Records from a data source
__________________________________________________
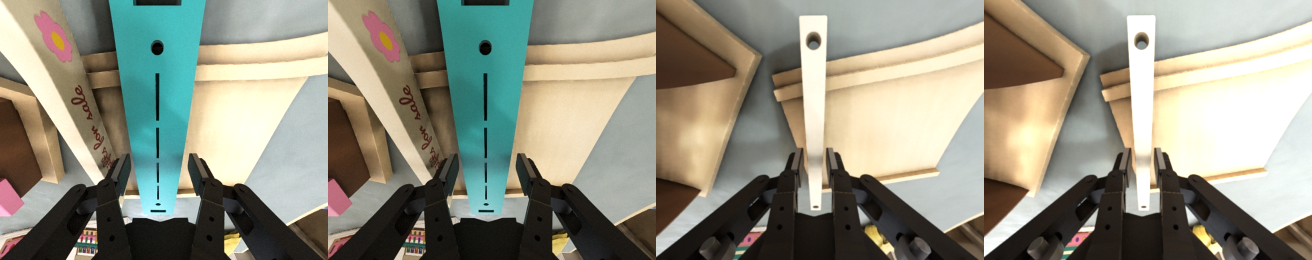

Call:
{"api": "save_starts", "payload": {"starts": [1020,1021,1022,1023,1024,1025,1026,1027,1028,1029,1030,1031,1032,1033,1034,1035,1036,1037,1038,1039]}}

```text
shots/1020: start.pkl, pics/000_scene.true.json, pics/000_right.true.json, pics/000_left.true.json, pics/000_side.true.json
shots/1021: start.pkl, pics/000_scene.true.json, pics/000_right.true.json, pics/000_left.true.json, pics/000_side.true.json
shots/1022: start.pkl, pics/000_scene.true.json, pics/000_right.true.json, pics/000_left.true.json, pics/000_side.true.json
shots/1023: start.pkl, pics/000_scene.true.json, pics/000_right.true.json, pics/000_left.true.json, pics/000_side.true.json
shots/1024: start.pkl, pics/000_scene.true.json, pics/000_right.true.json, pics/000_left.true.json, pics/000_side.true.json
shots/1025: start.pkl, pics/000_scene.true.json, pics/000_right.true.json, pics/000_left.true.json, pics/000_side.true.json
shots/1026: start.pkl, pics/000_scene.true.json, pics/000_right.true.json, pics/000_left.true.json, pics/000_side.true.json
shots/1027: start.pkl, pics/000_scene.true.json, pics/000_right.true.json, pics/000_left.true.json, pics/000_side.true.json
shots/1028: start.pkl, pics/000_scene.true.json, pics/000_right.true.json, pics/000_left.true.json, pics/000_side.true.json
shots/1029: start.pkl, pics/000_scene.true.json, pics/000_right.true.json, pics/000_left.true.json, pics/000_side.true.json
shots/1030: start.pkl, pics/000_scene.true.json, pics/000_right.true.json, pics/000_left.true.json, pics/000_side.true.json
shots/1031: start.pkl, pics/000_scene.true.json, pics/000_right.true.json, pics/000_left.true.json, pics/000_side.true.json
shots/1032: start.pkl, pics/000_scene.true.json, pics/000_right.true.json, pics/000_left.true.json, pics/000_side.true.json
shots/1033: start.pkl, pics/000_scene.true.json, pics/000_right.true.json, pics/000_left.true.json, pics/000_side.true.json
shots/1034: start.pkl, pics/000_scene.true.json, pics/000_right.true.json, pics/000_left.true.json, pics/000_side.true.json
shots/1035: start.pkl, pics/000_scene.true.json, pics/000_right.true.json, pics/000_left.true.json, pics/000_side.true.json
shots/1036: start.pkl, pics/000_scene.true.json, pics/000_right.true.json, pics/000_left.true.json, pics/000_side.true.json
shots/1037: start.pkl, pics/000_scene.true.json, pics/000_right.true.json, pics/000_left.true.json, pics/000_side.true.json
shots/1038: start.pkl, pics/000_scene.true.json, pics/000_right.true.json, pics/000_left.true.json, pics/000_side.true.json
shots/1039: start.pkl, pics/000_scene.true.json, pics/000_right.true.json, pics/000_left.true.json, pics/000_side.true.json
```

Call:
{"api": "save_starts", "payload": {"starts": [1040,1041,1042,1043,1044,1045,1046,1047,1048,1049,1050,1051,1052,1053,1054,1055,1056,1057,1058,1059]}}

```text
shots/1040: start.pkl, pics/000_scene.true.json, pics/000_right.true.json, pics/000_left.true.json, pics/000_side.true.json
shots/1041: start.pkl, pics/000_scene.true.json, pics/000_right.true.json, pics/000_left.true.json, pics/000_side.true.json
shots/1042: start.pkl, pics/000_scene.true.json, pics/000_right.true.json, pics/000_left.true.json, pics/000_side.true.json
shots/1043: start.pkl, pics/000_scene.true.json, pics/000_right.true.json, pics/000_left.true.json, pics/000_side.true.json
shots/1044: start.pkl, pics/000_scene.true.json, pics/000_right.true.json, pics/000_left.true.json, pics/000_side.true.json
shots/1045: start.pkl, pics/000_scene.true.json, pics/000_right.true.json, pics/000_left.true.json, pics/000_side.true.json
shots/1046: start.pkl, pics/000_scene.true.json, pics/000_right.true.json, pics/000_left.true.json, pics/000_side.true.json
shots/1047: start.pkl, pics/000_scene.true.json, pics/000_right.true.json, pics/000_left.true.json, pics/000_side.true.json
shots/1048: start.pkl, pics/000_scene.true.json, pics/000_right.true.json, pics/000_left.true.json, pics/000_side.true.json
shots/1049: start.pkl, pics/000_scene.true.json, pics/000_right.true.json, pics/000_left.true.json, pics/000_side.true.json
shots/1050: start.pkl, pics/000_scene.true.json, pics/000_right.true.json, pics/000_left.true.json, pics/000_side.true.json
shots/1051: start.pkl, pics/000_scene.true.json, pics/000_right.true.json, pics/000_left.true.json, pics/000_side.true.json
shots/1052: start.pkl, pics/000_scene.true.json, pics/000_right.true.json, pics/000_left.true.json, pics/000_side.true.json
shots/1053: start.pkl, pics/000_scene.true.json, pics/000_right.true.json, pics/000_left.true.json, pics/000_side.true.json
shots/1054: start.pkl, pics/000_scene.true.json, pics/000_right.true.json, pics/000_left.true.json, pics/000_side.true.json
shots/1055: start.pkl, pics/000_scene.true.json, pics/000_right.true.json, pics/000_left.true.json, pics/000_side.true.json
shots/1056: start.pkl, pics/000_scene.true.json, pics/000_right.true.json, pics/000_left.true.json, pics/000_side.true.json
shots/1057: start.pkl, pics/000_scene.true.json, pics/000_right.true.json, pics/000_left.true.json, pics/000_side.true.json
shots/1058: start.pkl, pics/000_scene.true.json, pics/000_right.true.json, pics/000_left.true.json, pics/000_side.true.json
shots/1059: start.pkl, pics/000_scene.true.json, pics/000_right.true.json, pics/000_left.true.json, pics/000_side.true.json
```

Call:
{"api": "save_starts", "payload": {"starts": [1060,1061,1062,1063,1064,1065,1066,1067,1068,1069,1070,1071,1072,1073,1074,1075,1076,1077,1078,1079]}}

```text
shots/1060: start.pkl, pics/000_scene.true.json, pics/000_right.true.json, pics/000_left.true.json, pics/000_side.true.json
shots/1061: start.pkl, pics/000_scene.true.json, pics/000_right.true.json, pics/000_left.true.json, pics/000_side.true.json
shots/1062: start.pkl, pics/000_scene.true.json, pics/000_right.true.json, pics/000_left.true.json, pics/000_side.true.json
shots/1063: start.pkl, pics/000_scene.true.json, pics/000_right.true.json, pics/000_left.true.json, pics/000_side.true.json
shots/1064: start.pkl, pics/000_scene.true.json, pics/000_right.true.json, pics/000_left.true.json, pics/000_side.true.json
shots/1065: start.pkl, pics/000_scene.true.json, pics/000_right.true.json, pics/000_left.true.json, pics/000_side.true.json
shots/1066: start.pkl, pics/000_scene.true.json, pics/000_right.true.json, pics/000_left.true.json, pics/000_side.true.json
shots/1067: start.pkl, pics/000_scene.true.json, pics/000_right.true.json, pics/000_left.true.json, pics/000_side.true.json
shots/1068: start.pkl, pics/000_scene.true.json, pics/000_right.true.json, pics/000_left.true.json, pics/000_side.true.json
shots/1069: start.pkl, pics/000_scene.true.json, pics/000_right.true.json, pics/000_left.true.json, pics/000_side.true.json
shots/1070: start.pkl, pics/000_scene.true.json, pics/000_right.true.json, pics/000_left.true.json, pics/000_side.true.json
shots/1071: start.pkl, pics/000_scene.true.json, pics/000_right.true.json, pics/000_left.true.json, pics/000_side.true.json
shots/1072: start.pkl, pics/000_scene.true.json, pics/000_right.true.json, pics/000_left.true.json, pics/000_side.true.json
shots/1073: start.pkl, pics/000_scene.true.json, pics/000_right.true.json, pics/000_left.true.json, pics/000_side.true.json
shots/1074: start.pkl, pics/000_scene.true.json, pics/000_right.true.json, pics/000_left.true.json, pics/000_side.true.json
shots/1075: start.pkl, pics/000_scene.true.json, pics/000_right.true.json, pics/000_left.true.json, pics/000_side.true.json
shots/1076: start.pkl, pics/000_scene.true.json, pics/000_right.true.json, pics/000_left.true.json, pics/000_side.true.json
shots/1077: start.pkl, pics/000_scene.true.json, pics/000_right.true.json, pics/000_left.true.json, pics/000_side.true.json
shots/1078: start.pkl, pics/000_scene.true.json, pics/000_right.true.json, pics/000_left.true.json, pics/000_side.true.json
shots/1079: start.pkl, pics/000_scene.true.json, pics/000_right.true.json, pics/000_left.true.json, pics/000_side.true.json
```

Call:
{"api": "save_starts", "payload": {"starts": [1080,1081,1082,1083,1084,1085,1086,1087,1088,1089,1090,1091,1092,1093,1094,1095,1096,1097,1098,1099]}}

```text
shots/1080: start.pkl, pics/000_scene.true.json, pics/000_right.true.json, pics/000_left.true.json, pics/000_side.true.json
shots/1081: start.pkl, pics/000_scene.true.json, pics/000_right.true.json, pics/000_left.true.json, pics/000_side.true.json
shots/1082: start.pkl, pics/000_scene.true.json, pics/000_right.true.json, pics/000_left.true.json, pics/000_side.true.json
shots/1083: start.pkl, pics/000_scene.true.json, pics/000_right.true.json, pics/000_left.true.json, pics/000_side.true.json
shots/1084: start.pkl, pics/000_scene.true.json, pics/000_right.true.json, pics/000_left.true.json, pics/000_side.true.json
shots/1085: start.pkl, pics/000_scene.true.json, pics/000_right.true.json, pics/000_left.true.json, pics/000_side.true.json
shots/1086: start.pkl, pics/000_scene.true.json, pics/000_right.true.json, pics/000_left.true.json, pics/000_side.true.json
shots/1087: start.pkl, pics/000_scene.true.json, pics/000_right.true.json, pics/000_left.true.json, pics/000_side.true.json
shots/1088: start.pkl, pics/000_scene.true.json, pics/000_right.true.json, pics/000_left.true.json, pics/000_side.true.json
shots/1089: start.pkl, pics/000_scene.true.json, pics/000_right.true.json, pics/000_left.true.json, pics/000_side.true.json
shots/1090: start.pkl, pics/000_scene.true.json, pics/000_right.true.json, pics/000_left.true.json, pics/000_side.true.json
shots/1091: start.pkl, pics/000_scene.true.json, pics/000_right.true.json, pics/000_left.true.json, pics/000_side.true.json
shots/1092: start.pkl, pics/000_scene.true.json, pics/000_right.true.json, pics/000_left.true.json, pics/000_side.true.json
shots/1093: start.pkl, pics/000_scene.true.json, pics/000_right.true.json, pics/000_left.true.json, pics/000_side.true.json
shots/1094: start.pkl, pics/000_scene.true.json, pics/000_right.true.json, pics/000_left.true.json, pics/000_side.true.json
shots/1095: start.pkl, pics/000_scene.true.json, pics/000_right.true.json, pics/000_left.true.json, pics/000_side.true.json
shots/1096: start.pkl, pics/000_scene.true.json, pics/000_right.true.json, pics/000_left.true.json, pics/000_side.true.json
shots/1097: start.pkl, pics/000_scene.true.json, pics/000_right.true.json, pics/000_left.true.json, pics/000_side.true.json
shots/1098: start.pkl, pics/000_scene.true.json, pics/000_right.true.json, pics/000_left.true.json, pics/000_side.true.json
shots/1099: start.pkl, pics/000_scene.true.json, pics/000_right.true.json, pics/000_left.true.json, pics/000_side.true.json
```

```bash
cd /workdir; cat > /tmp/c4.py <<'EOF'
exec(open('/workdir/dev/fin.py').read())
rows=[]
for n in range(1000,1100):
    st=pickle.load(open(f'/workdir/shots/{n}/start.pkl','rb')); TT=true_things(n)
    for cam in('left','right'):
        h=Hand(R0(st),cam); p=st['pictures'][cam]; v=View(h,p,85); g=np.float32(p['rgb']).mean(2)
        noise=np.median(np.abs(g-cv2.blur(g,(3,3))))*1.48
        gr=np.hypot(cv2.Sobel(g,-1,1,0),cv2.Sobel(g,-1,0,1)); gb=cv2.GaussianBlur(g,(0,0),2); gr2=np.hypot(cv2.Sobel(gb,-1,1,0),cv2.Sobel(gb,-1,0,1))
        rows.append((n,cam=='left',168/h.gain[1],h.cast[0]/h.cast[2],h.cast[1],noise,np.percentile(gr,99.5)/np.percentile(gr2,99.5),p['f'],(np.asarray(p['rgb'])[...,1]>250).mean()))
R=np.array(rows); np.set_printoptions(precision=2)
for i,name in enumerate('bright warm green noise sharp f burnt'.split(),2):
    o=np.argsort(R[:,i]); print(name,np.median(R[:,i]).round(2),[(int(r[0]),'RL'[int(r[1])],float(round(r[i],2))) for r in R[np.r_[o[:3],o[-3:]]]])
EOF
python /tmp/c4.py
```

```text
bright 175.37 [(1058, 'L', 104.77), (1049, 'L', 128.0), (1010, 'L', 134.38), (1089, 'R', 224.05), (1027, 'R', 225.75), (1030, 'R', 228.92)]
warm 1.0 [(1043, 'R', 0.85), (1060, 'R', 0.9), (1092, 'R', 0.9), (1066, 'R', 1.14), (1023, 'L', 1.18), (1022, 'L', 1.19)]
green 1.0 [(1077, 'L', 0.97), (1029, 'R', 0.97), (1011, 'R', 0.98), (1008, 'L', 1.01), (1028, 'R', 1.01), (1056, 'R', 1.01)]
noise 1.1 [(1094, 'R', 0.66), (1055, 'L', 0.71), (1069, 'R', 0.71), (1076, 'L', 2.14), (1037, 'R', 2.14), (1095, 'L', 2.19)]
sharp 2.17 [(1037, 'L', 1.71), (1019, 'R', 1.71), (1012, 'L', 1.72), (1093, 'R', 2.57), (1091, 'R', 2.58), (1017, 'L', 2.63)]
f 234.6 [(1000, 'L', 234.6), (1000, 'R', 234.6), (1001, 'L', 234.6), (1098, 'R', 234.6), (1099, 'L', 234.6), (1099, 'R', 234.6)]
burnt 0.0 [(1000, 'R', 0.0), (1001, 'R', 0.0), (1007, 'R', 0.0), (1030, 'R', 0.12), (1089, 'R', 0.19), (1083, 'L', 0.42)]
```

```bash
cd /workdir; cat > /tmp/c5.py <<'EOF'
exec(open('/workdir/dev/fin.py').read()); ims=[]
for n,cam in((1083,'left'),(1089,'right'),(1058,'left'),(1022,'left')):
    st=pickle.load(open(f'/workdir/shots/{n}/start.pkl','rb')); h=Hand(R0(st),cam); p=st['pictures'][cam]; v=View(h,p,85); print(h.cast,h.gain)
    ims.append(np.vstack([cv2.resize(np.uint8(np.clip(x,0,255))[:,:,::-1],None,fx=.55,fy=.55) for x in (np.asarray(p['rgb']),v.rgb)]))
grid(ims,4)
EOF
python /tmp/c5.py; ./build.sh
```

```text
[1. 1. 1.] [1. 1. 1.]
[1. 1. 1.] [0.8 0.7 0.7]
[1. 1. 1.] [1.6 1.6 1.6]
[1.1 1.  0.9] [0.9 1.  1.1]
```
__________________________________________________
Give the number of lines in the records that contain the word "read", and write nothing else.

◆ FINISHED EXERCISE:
2